WASHINGTON—Technologies exist to generate clean and abundant electricity with America’s vast domestic fuel resources and effectively address climate change if the country has the will to respond to the challenge, an energy industry authority testified Thursday.
If not, the United States faces a future of sharply rising electricity prices and declining reliability, with the country’s supply of baseload generating capacity shrinking as older plants are retired, said Dr. Gregory Kunkel, vice president of environmental affairs for Tenaska, Inc.

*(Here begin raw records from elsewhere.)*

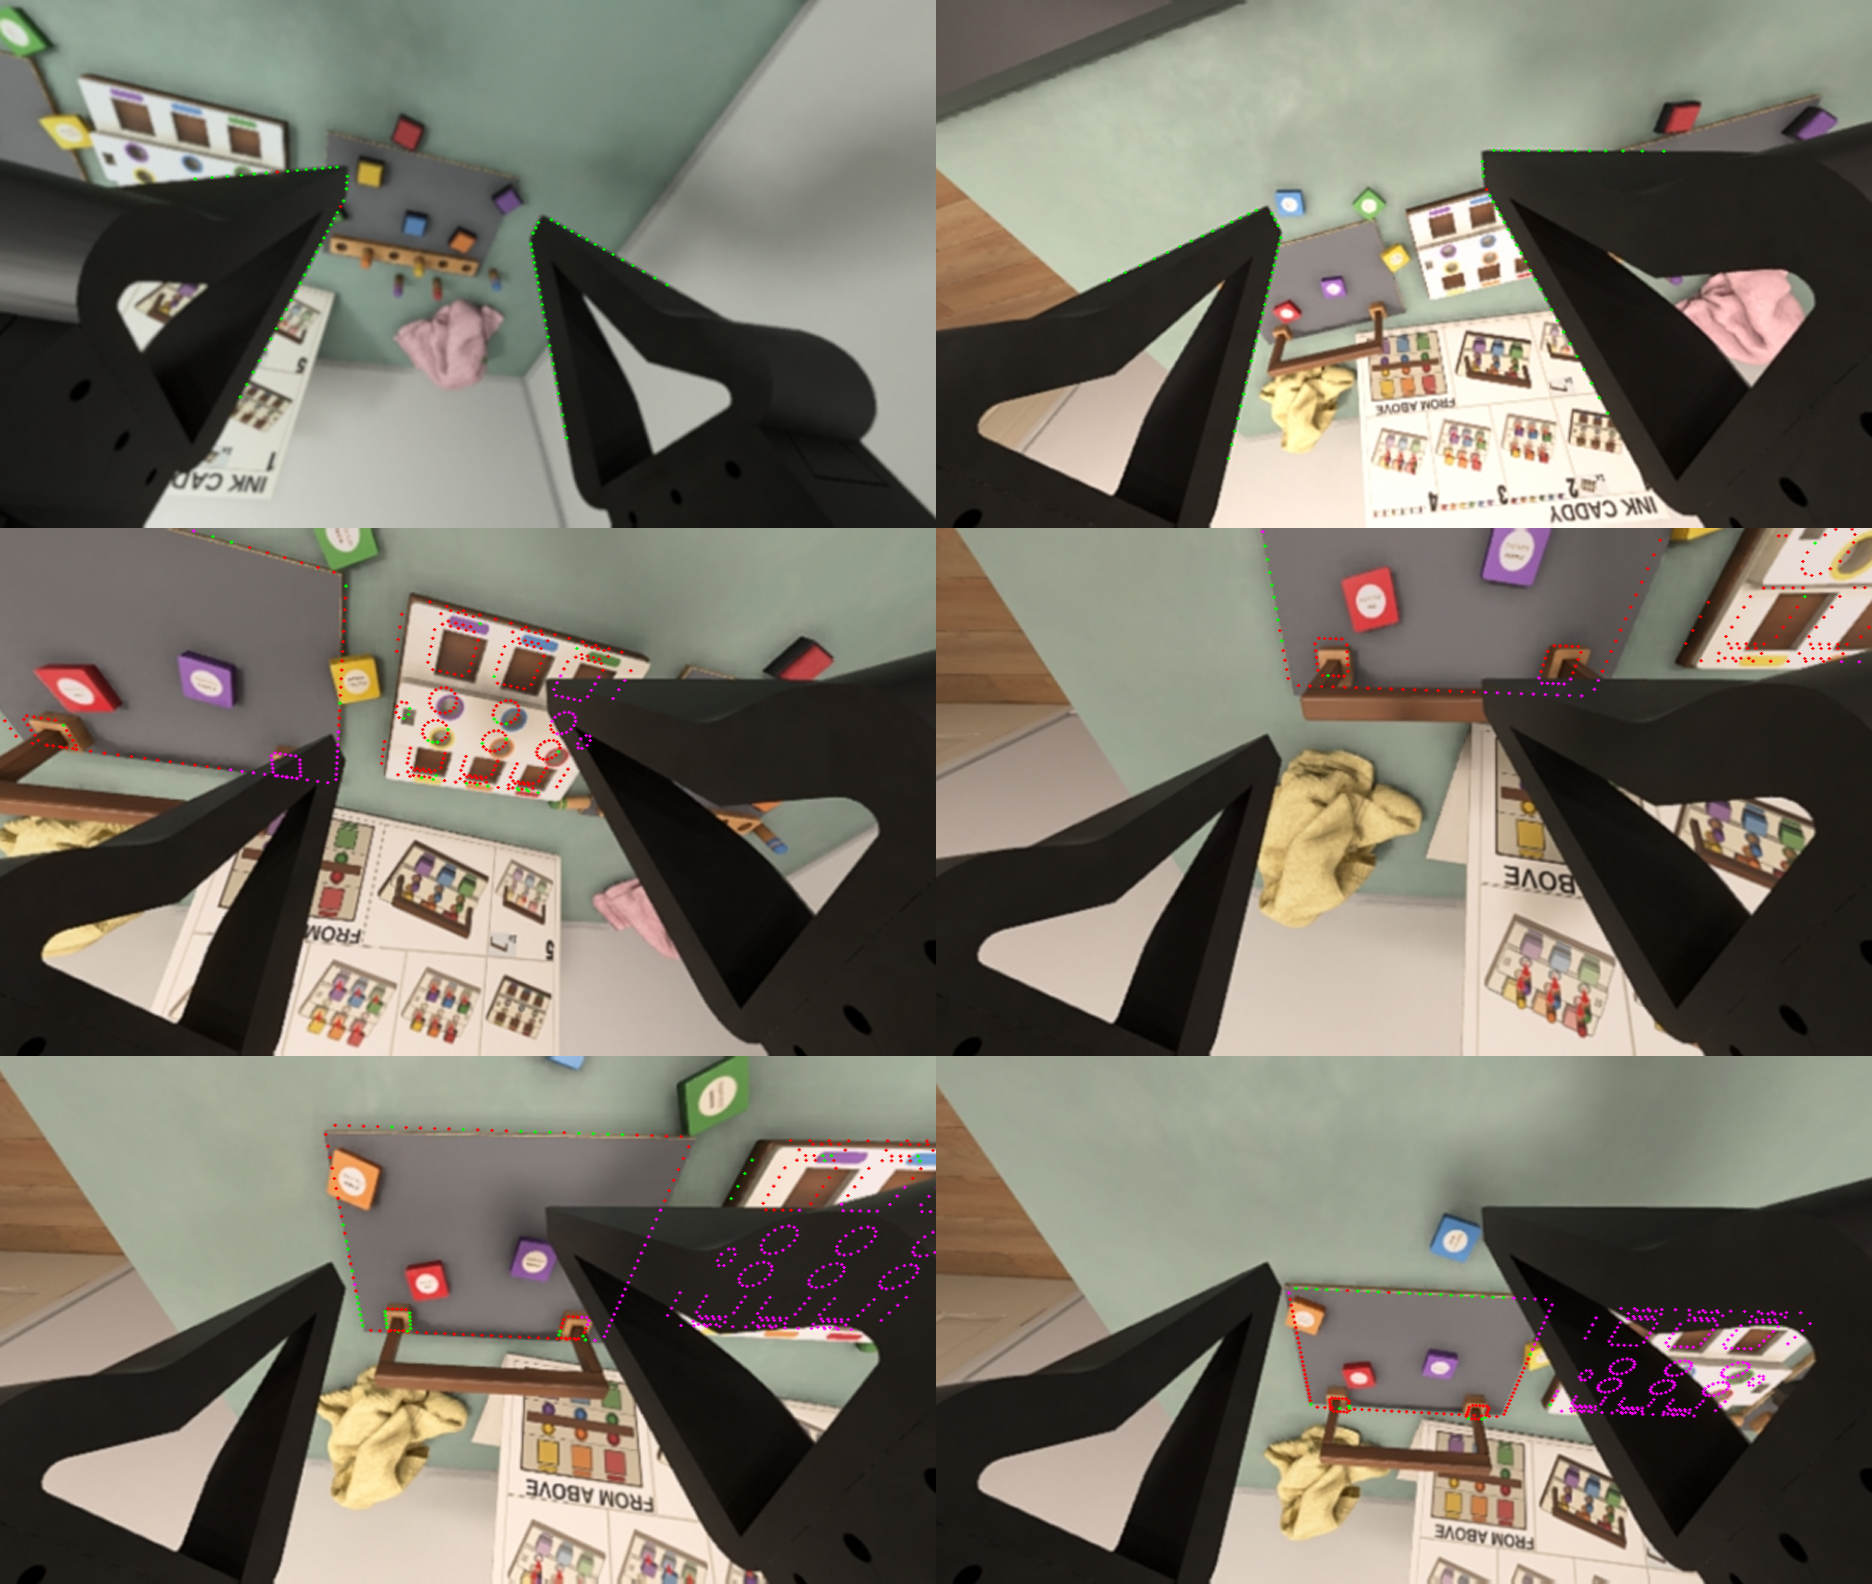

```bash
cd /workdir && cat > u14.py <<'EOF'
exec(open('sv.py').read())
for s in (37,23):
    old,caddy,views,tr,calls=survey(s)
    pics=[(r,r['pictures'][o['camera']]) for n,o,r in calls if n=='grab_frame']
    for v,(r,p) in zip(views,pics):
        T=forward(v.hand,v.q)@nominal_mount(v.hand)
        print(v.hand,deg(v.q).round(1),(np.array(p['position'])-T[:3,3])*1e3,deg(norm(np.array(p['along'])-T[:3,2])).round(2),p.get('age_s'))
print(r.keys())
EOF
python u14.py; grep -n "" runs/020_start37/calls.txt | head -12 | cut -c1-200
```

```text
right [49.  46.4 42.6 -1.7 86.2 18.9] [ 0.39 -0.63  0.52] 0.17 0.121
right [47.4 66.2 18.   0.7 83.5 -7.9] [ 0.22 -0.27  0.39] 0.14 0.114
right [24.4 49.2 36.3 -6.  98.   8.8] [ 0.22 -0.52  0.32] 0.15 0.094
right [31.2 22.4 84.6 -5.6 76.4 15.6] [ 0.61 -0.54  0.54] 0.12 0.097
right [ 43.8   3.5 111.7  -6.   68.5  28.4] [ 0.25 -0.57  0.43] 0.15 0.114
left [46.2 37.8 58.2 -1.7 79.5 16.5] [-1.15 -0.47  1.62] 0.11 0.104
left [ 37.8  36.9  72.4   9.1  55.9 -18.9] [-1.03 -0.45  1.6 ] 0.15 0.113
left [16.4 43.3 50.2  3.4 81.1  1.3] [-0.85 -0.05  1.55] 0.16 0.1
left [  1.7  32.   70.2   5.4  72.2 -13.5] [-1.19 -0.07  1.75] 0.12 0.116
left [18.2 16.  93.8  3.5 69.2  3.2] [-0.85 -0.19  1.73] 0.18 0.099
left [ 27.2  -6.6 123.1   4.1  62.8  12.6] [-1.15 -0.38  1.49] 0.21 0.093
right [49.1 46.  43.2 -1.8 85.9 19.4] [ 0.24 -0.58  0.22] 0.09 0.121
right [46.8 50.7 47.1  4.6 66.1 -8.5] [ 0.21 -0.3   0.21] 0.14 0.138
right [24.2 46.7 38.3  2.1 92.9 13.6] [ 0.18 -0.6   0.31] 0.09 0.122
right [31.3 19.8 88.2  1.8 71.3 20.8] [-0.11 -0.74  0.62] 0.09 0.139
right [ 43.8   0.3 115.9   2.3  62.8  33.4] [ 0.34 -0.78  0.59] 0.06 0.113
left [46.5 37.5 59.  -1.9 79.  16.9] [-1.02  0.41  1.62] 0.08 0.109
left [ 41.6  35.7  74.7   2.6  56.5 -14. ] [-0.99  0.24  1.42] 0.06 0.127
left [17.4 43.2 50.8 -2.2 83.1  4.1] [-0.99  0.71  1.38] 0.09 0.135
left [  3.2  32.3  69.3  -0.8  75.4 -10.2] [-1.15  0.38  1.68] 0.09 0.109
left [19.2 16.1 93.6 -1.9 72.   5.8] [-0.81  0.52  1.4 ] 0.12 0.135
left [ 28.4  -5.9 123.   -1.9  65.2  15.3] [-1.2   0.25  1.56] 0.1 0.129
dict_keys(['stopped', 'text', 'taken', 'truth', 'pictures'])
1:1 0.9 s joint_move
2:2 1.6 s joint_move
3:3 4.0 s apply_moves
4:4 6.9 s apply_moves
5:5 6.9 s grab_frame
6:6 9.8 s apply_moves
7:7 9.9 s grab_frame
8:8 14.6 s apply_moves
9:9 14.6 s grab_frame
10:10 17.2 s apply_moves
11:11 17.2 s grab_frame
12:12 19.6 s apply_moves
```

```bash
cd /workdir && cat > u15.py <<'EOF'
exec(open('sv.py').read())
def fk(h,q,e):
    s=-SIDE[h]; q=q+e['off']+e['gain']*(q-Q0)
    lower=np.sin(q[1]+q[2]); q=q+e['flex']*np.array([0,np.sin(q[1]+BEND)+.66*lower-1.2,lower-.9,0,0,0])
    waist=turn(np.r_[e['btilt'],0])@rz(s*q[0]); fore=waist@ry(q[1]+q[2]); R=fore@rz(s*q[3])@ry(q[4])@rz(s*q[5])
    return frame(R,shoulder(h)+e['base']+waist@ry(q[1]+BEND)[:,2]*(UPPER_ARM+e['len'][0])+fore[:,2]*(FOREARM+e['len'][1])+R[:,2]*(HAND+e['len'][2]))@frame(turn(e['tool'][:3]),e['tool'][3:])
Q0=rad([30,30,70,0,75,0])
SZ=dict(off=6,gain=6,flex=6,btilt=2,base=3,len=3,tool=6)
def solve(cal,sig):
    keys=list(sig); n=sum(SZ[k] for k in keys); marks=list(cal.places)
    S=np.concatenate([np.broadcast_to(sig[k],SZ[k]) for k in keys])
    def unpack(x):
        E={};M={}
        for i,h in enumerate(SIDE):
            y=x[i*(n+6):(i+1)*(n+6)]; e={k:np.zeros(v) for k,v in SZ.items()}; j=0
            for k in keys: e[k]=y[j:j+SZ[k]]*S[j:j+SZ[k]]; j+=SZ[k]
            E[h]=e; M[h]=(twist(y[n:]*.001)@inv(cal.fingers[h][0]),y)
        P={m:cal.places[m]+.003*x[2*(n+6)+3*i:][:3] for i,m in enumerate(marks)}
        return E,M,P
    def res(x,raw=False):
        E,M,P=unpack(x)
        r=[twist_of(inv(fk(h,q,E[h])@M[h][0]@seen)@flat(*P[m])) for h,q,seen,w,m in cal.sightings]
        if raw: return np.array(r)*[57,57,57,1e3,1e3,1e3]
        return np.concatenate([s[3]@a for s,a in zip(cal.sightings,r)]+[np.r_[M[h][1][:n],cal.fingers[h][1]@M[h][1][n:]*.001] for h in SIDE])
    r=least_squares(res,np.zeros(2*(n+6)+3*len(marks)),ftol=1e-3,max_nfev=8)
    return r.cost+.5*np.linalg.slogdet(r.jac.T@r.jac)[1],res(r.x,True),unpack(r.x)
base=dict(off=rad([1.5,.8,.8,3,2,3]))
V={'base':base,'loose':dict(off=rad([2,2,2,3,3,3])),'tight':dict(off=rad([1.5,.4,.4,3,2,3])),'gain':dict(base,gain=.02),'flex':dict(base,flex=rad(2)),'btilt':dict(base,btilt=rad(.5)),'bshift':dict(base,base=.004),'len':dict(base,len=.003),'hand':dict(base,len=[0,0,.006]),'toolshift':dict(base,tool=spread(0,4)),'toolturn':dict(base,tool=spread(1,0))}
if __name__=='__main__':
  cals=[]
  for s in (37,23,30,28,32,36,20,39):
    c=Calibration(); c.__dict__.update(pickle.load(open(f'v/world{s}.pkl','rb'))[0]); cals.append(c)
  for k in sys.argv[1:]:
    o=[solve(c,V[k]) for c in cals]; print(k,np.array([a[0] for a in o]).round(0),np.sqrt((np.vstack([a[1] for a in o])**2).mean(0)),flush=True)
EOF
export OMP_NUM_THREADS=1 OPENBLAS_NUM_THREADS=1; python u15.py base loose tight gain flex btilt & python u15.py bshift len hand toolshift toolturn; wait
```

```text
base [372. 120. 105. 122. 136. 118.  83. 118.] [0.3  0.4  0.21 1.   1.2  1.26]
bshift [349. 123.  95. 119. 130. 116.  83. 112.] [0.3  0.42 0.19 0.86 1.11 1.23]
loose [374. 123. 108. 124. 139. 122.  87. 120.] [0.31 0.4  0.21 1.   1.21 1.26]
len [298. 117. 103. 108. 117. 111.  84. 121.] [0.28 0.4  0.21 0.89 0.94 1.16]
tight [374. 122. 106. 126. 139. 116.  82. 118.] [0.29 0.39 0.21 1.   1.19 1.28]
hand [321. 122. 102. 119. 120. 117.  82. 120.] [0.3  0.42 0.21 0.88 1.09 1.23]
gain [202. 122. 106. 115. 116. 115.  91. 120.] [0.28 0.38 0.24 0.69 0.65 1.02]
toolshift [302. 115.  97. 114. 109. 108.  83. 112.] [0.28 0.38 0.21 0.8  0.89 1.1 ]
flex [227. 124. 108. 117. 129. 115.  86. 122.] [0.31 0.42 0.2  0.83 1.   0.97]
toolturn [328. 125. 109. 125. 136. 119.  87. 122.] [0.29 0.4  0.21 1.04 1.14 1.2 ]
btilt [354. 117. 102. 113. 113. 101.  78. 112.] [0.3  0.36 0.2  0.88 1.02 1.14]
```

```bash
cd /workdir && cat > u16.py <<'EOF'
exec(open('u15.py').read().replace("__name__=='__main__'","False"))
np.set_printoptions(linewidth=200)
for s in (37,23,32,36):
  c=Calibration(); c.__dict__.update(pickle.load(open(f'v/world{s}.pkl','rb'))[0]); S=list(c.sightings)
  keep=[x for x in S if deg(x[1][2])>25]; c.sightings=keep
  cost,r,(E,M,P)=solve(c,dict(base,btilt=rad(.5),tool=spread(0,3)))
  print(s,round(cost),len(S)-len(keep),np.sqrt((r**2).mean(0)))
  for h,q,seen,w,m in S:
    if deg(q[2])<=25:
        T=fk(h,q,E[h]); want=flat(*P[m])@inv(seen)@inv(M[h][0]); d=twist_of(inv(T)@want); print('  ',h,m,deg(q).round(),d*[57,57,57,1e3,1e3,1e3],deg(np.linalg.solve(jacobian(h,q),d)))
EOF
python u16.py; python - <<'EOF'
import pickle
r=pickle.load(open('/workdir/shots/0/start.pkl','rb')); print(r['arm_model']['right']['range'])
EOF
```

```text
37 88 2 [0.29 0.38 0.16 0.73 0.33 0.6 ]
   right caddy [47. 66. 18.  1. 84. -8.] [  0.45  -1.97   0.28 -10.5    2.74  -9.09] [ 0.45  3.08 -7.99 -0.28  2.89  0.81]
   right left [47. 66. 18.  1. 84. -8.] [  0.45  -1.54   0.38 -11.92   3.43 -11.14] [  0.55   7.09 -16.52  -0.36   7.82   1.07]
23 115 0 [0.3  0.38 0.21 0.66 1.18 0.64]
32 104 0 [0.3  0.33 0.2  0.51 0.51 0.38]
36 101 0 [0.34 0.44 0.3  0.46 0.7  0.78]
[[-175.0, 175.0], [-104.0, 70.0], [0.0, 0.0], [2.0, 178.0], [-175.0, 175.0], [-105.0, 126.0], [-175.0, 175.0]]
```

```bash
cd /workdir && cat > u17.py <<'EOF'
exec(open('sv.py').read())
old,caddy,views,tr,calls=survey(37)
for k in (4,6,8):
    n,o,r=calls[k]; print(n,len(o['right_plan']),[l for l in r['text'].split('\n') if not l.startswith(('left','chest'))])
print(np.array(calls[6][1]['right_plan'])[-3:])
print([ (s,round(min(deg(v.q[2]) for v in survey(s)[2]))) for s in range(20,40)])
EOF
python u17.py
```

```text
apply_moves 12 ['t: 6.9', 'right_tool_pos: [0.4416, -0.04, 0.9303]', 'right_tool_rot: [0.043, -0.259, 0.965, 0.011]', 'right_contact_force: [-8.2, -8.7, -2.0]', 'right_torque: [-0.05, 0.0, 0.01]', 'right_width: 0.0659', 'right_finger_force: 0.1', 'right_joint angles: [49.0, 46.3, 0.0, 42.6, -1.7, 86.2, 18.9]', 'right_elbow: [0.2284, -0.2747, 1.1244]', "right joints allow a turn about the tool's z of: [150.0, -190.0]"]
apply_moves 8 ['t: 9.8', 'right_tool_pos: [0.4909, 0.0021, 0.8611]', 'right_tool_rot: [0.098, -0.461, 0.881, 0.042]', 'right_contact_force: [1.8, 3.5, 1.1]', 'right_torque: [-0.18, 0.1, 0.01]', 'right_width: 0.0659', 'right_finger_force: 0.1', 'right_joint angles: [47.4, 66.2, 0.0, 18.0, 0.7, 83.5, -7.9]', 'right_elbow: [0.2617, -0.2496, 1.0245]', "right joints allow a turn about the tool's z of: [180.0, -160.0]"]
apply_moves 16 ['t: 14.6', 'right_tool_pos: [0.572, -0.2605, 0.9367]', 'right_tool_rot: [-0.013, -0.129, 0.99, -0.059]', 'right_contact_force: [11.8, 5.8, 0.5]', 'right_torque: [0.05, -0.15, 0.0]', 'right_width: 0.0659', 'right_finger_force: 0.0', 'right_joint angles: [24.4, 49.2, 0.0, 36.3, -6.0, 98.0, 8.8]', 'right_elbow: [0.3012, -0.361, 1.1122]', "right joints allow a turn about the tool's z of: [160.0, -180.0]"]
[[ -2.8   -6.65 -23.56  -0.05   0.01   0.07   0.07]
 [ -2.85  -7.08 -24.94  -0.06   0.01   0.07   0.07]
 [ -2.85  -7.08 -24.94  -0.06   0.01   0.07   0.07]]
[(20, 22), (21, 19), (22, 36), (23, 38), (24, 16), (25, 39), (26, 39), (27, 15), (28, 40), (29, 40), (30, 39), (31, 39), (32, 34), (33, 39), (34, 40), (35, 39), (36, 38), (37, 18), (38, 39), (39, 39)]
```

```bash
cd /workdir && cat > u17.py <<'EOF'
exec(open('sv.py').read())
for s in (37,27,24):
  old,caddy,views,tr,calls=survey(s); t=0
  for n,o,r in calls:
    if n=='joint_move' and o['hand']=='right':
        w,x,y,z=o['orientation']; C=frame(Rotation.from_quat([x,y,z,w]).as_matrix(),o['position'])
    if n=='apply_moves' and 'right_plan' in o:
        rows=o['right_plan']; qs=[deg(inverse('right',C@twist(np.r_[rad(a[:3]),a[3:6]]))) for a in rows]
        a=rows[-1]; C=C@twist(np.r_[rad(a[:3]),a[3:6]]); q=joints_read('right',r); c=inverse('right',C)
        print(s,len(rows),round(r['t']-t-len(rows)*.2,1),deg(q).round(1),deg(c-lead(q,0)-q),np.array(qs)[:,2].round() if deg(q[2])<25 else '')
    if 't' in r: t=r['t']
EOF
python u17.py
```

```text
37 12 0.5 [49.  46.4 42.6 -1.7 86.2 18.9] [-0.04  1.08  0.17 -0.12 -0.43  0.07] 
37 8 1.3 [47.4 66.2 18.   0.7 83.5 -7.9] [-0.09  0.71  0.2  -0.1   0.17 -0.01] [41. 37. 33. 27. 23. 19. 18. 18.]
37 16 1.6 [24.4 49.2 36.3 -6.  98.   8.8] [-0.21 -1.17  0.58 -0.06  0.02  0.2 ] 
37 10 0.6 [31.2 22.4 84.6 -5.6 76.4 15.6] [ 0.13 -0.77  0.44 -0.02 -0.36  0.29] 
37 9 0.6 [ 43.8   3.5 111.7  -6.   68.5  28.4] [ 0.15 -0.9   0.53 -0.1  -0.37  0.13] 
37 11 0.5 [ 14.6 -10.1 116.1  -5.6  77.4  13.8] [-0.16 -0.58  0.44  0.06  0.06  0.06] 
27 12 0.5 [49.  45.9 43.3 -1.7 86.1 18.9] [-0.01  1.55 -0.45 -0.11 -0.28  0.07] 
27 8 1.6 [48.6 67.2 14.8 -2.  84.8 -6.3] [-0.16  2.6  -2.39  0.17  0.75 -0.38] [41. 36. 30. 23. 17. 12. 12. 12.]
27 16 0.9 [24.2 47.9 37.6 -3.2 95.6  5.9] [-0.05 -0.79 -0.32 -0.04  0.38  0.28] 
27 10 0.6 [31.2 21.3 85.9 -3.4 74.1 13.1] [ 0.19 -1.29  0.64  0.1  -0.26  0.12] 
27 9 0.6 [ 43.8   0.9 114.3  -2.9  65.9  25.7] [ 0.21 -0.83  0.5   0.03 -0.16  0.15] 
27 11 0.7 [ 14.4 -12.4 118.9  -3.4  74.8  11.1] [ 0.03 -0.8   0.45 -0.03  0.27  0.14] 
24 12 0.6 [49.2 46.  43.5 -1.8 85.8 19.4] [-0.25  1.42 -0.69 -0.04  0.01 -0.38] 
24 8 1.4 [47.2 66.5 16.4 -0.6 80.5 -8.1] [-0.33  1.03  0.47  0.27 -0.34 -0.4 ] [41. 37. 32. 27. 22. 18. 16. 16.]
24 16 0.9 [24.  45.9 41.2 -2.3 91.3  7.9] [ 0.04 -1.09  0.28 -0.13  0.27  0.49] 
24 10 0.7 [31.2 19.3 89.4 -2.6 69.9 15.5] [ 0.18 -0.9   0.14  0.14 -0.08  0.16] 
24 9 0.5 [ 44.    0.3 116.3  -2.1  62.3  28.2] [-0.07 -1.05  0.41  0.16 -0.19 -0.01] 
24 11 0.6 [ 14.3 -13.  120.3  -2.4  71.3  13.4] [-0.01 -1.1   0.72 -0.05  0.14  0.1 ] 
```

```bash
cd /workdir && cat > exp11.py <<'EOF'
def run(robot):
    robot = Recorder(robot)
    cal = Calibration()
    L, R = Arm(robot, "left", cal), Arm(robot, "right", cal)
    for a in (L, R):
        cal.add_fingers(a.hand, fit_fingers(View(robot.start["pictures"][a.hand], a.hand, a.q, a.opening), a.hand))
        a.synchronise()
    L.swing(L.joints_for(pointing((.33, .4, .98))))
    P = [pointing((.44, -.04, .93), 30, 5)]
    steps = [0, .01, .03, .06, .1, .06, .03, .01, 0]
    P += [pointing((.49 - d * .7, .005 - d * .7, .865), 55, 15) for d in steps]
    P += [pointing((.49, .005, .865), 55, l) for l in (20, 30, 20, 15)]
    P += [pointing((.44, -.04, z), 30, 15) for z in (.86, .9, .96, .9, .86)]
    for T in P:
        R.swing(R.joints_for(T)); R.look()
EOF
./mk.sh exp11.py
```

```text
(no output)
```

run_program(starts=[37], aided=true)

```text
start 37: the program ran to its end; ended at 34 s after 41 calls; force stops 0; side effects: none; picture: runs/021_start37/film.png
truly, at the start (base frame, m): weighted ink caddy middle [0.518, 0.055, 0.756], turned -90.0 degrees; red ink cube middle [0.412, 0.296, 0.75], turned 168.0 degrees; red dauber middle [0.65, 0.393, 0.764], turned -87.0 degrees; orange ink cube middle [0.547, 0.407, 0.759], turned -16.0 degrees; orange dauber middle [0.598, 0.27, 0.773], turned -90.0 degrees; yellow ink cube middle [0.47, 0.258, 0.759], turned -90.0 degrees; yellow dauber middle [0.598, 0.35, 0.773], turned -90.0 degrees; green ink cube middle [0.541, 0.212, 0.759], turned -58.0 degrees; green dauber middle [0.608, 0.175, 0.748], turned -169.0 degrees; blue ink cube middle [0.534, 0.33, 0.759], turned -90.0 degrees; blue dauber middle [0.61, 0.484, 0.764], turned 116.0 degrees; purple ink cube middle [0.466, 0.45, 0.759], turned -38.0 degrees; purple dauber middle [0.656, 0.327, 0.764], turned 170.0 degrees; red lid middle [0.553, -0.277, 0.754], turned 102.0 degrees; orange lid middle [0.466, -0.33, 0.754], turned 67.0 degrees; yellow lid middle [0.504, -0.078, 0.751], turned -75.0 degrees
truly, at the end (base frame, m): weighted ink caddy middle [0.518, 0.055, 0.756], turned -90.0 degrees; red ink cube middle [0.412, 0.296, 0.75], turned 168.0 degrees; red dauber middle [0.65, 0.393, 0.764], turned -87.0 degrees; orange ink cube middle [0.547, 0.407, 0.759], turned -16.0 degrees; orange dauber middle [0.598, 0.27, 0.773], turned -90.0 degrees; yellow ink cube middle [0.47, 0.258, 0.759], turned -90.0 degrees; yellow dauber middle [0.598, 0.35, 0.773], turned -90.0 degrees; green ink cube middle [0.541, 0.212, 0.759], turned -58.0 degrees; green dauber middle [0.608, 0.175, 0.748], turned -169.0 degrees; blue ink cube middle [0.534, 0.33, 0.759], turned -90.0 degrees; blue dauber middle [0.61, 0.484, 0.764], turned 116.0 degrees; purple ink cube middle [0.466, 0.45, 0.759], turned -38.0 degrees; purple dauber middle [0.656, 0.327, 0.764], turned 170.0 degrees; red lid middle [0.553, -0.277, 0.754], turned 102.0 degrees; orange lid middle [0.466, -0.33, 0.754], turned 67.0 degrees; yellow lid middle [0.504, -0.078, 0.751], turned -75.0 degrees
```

Tenaska, a privately-held energy company based in Omaha, Nebraska, is one of few companies in the U.S. that is actively pursuing development of power plants that use advanced technologies to strictly limit emissions. This includes capture and geologic storage of the greenhouse gas carbon dioxide (CO2).
“Construction of the next generation of clean power plants can begin as soon as firm public policies on climate change are established,” said Kunkel in testimony before the House Subcommittee on Energy and Mineral Resources.
Tenaska is proposing to develop two advanced coal-fueled power plants that could be among the first power plants in the U.S. to introduce carbon capture technology.
- The Taylorville Energy Center in Illinois (www.cleancoalillinois.com) would be an integrated gasification combined-cycle plant that would reduce emissions and potentially capture and store CO2.
- The conventional pulverized coal Tenaska Trailblazer Energy Center in Texas (www.tenaskatrailblazer.com) also would reduce emissions, capture CO2 and transport it via pipeline for use in enhanced oil recovery in the Permian Basin petroleum production area.
To encourage these kinds of projects, Kunkel said, Congress and energy regulators must focus on providing clear and certain regulatory policies. “We who are ready to step up and develop clean energy sources cannot be expected to make these multibillion-dollar investments in an energy policy vacuum.”
Among government policies that will give developers the needed confidence to proceed with clean energy projects, he said, are:
- Cap-and-trade programs that include some free allocation of emission allowances for new sources and bonus allowances for early construction of generation units with carbon capture and storage.
- Government auction of greenhouse gas emission allowances to regulated entities, with proceeds directed to construction of early carbon capture and storage projects or performance payments for demonstrated sequestration.
- Recognition of enhanced oil recovery eligibility for the same benefits as other CO2 sequestration mechanisms.
- Investment tax credits and accelerated depreciation on major carbon capture and storage equipment.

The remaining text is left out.